Fathan menggeleng pelan menanggapi. "Sepertinya Allah belum mengizinkan kami untuk saat ini, Bu."
Bu Sofi terlihat merasa bersalah atas pertanyaan yang baru saja dia lontarkan.
"Maaf, Ustaz, saya nggak bermaksud ...."
"Nggak apa-apa, pertanyaan yang Bu Sofi utarakan tadi wajar, kok. Nggak masalah," sela Fathan kemudian kembali meneguk kopinya.
"Bu?" Fathan menyapu meja kantin dengan matanya. Dia tak melihat roti sisir kesukaan Zahwa di sana.
"Iya, Taz?"
"Ke mana roti sisir kesukaan Zahwa, Bu? Jangan bilang Ibu tidak lagi menjualnya."
Tawa Bu Sofi berderai, sambil menggeleng dia berkata, "Susah habis, Mas. Diborong tadi sama Bu Aminah."
Mata Fathan menyipit. "Bu Aminah? Bu Aminah siapa?

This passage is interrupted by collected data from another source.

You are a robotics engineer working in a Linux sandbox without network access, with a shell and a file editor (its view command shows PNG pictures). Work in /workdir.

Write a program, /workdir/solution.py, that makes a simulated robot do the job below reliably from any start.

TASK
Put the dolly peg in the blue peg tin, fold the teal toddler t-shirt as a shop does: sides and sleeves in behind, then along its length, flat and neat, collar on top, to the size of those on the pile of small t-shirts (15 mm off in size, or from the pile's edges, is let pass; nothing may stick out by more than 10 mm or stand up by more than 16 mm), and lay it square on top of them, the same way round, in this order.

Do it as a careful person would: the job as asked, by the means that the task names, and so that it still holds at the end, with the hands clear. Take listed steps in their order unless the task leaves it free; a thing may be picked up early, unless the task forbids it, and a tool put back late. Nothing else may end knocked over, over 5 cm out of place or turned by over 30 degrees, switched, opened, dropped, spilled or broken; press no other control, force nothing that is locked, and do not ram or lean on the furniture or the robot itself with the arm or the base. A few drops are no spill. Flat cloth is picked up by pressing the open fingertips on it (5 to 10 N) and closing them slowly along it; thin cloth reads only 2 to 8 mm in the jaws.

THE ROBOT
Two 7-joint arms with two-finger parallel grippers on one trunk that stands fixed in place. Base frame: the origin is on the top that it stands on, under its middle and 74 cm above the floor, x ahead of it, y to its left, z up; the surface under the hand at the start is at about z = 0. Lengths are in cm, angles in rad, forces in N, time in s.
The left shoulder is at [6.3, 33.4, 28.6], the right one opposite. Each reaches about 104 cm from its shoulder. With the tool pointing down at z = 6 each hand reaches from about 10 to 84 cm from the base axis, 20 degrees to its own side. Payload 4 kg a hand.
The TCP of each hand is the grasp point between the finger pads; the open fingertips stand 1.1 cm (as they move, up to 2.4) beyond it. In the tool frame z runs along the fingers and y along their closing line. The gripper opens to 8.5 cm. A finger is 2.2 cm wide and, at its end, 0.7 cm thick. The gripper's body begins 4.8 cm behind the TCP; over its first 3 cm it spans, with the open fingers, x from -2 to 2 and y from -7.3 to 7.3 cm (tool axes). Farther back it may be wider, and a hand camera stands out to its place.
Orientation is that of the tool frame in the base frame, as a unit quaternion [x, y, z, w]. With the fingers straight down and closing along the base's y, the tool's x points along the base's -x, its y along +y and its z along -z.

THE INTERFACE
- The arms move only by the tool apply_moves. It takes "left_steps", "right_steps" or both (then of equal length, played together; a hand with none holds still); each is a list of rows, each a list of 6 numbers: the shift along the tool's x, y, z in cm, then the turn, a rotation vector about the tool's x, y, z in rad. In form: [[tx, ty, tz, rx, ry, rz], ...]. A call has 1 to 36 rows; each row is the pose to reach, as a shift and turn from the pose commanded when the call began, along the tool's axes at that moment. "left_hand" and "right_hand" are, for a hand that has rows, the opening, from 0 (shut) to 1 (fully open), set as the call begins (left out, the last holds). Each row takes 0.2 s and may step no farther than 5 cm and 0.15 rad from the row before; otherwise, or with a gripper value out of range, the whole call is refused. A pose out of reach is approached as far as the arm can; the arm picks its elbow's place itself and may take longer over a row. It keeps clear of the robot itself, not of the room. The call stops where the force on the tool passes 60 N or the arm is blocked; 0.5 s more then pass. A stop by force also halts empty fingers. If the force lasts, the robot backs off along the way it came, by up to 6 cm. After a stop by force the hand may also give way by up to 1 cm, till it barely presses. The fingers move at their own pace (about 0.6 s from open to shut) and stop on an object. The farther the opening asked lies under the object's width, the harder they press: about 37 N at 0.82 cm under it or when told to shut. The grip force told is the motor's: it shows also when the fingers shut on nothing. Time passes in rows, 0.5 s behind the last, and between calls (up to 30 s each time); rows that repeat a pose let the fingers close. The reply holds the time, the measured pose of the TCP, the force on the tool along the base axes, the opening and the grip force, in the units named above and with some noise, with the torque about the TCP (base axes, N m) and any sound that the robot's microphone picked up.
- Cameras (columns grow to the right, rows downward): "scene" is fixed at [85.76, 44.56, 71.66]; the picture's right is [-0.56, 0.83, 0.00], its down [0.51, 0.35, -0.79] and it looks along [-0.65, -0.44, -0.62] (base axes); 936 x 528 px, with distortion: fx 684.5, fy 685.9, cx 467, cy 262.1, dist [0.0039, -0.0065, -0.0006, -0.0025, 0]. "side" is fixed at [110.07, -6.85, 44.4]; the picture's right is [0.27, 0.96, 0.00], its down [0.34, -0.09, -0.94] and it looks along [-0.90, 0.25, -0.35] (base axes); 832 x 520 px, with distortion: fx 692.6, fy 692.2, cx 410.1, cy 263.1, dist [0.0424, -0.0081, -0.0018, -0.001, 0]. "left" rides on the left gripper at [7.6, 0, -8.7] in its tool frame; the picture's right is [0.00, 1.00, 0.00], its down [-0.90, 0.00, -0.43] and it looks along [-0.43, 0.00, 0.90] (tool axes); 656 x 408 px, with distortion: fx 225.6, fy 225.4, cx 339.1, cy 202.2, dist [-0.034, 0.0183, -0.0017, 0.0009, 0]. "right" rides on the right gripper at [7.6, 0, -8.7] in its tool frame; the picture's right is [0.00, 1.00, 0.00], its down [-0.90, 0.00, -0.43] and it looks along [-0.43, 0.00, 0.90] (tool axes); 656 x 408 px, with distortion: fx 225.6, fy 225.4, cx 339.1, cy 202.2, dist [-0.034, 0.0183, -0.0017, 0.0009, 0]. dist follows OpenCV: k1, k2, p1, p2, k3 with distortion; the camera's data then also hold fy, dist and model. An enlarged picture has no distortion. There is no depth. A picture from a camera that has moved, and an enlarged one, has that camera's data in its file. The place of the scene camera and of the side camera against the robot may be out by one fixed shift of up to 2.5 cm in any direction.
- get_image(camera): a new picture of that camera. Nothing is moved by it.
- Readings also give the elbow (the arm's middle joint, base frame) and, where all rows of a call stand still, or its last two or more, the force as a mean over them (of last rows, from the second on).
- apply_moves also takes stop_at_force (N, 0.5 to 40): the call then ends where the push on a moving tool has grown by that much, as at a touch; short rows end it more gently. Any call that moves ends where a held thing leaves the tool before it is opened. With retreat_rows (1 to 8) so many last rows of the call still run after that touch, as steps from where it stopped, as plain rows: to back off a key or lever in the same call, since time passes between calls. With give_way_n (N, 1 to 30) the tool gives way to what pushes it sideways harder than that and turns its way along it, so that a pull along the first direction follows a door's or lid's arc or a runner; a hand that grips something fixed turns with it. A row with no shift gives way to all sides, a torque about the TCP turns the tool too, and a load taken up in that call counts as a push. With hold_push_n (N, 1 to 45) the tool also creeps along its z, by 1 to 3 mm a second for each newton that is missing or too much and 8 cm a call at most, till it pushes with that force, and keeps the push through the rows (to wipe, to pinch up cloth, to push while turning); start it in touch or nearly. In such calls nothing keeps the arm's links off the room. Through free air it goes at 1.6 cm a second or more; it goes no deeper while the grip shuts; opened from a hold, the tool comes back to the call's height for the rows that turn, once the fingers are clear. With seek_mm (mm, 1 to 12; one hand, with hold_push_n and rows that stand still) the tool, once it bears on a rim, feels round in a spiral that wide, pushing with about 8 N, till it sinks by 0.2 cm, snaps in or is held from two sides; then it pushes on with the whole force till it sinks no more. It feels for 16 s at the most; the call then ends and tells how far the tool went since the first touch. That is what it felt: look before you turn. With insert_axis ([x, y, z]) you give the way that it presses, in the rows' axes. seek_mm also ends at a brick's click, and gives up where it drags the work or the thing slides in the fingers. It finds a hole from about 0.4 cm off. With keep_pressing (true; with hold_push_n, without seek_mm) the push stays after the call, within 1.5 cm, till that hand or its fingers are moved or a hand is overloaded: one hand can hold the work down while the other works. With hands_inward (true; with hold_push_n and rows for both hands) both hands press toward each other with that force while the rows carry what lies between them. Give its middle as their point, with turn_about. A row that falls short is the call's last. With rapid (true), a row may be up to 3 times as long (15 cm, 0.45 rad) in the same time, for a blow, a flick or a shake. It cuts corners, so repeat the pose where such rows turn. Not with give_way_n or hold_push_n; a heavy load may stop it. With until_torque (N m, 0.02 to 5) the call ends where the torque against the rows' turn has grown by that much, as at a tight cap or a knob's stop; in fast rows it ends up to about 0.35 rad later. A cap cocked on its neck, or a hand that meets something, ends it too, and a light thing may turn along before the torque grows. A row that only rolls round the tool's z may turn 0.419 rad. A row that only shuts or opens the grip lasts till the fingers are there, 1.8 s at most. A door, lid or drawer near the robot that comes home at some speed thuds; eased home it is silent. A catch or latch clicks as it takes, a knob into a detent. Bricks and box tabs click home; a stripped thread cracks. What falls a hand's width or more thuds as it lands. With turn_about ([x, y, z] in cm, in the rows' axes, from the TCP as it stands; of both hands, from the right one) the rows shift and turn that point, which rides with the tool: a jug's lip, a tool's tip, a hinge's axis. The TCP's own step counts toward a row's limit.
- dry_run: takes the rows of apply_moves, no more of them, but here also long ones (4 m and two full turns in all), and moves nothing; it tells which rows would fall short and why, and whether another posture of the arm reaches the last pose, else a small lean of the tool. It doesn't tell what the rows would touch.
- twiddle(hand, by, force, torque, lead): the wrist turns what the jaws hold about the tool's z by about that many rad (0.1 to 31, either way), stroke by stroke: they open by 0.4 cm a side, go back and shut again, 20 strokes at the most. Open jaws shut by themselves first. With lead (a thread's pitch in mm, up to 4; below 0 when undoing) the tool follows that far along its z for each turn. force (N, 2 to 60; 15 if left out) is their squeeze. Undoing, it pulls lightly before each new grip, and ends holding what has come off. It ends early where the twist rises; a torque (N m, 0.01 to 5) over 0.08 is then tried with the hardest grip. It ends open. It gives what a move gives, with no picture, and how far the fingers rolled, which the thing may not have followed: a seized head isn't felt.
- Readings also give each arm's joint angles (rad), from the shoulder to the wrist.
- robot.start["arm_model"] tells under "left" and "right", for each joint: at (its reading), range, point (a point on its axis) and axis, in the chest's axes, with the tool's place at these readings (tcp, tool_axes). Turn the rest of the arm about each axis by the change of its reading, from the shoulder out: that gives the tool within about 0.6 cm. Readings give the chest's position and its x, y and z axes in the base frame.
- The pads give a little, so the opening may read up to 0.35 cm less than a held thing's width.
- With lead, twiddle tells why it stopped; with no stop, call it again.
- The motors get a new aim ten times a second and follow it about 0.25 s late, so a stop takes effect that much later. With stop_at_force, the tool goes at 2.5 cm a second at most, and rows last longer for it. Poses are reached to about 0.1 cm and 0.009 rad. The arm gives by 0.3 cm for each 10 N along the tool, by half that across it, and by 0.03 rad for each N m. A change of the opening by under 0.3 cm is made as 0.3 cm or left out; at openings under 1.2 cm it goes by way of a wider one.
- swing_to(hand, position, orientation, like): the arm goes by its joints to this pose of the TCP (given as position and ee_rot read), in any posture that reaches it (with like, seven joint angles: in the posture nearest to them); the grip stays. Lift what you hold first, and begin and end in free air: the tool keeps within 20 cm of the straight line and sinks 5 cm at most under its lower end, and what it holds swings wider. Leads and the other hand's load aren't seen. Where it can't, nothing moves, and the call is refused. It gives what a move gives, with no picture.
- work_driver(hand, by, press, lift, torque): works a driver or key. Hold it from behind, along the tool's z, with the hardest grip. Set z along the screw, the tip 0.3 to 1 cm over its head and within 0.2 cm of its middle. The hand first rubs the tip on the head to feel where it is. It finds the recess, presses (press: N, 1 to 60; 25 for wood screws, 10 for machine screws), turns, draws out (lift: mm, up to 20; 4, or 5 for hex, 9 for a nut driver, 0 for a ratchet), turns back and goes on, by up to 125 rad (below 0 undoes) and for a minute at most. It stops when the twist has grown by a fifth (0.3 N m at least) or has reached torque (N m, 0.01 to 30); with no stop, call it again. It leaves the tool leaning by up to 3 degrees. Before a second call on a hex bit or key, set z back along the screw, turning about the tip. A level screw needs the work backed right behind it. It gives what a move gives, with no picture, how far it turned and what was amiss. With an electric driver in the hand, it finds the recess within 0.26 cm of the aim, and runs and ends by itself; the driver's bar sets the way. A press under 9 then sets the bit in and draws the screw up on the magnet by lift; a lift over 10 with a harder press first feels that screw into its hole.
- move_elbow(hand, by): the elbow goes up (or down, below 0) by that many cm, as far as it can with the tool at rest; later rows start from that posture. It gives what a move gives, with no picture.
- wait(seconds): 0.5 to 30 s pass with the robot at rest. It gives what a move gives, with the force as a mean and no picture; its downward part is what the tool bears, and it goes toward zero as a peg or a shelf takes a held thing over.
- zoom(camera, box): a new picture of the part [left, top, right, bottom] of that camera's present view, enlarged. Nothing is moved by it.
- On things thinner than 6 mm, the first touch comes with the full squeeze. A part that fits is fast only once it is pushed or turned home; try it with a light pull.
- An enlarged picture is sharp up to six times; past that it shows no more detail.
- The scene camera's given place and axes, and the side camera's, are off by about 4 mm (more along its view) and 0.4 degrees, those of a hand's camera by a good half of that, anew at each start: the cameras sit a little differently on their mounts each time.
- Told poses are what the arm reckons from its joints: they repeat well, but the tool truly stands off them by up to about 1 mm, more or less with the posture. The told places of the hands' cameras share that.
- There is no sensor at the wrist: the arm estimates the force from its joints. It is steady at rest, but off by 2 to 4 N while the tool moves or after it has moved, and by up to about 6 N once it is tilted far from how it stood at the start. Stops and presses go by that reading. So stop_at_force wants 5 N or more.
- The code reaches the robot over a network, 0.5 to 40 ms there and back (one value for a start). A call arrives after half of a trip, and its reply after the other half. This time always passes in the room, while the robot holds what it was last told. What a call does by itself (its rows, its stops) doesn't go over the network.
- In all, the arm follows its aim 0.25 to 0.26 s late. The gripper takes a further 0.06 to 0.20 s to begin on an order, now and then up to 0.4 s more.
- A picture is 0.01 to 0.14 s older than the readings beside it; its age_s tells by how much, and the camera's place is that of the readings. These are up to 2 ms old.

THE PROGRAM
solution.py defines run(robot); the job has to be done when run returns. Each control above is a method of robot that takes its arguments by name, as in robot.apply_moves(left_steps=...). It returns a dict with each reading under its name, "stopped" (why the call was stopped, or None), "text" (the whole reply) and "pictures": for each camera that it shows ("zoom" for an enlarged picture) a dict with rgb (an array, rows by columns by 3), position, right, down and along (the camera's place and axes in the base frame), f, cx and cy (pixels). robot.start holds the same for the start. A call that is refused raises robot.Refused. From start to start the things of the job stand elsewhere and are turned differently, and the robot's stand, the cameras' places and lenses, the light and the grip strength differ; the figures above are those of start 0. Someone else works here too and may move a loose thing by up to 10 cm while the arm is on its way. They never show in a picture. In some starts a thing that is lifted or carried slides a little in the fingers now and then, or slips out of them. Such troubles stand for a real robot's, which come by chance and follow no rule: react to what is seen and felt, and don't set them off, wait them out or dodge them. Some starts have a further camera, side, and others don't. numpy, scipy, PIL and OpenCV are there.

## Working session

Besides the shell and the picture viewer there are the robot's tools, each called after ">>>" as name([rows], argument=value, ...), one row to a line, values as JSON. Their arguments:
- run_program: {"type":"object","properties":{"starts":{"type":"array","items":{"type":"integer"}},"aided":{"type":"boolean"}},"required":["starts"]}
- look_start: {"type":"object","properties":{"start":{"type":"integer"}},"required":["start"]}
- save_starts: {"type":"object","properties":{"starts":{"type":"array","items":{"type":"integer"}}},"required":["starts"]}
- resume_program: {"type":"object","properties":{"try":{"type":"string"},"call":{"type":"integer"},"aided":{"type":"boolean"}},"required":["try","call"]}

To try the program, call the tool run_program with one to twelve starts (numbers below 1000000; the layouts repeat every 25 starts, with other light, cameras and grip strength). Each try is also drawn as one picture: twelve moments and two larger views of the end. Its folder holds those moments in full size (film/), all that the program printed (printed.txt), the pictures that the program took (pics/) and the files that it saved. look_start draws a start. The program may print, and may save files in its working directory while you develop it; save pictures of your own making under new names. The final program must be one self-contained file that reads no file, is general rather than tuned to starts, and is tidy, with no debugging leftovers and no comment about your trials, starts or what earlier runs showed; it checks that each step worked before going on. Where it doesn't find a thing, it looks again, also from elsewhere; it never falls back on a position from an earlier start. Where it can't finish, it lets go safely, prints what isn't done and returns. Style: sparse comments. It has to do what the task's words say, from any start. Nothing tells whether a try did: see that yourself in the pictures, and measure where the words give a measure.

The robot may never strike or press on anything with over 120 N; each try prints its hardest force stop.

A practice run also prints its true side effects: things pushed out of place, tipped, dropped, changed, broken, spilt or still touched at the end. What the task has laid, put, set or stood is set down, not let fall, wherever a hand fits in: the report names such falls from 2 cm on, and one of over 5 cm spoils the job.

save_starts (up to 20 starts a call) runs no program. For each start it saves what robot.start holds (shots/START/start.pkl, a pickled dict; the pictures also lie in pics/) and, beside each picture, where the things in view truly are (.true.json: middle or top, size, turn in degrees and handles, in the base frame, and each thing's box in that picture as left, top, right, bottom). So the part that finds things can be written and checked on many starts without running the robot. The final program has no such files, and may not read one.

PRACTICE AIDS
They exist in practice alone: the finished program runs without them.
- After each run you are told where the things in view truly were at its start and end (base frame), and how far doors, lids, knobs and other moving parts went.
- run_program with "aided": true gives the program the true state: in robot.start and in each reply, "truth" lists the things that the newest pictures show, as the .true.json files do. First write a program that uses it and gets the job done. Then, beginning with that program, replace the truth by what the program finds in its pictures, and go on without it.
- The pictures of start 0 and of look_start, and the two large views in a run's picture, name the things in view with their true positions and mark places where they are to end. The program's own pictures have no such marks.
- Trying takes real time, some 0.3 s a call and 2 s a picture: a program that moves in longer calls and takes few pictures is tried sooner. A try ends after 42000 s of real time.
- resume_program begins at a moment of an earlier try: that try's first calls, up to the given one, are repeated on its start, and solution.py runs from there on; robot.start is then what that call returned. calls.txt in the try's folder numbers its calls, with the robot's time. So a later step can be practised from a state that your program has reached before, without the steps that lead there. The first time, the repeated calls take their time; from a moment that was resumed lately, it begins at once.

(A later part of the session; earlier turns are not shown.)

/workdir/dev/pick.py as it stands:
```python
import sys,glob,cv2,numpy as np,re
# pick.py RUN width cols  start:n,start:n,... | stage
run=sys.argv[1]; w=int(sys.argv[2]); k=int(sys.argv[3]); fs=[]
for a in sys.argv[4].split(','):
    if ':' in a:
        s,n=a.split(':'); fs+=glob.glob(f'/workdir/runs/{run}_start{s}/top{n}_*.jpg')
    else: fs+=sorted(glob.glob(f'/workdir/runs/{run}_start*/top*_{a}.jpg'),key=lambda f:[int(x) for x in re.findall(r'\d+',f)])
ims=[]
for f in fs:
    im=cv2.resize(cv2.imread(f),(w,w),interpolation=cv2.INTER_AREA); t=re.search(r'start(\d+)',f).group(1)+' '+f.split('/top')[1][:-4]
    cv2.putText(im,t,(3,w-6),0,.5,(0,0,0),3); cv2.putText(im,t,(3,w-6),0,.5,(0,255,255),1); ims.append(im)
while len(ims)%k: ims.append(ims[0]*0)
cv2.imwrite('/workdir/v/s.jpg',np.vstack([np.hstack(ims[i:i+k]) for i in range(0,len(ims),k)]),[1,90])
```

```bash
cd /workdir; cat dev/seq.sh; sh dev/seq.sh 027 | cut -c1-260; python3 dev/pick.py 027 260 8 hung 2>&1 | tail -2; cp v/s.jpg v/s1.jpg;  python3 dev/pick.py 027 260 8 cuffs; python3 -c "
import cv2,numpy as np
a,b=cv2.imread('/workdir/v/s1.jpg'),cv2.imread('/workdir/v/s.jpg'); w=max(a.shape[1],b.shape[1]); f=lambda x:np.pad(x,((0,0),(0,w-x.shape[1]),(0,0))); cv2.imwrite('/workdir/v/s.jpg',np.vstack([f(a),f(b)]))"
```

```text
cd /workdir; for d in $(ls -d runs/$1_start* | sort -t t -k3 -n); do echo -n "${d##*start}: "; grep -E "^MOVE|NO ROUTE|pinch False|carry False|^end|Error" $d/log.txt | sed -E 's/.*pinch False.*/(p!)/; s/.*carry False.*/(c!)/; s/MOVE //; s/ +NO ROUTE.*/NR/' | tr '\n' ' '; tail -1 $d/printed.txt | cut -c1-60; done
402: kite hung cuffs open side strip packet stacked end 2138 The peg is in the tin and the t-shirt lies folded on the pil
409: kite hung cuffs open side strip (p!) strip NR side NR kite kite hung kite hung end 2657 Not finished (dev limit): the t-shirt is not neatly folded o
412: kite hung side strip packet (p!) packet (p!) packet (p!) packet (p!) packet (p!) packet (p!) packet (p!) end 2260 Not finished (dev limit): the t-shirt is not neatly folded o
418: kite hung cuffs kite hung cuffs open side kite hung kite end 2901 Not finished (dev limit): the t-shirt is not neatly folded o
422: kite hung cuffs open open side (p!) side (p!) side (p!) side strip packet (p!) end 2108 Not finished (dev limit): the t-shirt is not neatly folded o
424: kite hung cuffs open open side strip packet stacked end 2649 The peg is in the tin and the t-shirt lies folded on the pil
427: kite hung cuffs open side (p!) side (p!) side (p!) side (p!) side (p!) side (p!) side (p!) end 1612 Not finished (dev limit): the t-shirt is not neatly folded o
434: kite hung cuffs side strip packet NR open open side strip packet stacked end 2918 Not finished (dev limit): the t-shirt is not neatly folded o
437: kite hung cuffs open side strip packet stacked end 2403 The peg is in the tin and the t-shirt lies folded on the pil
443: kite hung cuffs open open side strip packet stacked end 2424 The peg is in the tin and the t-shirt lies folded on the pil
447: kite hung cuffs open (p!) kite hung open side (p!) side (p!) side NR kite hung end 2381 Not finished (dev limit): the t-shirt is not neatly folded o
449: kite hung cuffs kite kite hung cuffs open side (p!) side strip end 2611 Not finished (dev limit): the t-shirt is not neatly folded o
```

Dia borong semua roti sisir?"
Sofi mengangguk.
"Bu Aminah, itu orang tua santri baru, Taz, jadi Bu Aminah ini yang menolong ...."
"Assalamualaikum, Bu Sofi, bisa buatkan saya kopi juga seperti Ustaz Fathan?" Ibrahim tiba-tiba muncul dan duduk di sebelah Fathan.
Melihat Ibrahim, sontak Sofi menepuk dahinya menyadari jika hampir saja dia salah bicara.
"Ya Allah, hampir saja aku kelepasan bicara!" gumamnya kemudian mulai meracik kopi yang dipesan Ibrahim.
"Apa kabar, Fathan?" Ibrahim menjabat tangan adik iparnya erat.
"Baik, Taz. Antum?"
"Alhamdulillah."
Keduanya sejenak saling diam.
"Ustaz."
"Ya?"
"Entah kenapa saya merasa Zahwa ada di sini."
Ibrahim memiringkan kepalanya menelisik Fathan. Dia tentu saja sepakat dengan ucapan Fathan, karena memang adiknya itu benar-benar ada dan sudah pulang, bahkan bersama dengan Naufal, putra Fathan.
"Sudah sekian lama semenjak Zahwa pergi, dan kamu masih merasa dia ada?"
Fathan bergeming, dia lalu menghirup udara perlahan. "Entah kenapa hari ini terasa dia begitu dekat."
Sofi muncul membawa secangkir kopi untuk Ibrahim.
"Eum, Bu Sofi!" panggil Fathan saat perempuan paruh baya itu hendak kembali masuk.
"Iya, Ustaz?"
"Tadi Ibu bilang soal Ibu Aminah menolong ... menolong siapa, Bu?"
Wajah perempuan bertahi lalat di dahi itu tampak pias. Matanya menatap Ibrahim sejenak lalu cepat menggeleng.
"Bukan siapa-siapa, Ustaz, Ibu Aminah itu kemarin menolong saya waktu hampir saja jatuh saat membawa belanjaan untuk mengisi kantin," paparnya sembari tersenyum gamang.
Fathan mengangguk-angguk kemudian tersenyum. "Makanya hati-hati, Bu, lain kali kalau lagi bawa banyak belanjaan gitu ajak Pak Imam," ujarnya menyebut nama suami Sofi.
Paras Sofi tampak lega, pun demikian dengan Ibrahim. Ternyata ucapan Ustaz Soleh benar, menyembunyikan Zahwa memang tidak mudah.
**
Zahwa tersenyum lebar mendengar penuturan Aminah. Menurut ibu dari Syarifah itu, dia tadi bertemu dengan Nabila dan Fathan.
"Ibu bercakap-cakap dengan mereka?"
Aminah menggeleng. "Saya hanya melihat dari jauh, Mbak. Mana berani saya bercakap-cakap. Siapa saya, Mbak," ungkapnya polos.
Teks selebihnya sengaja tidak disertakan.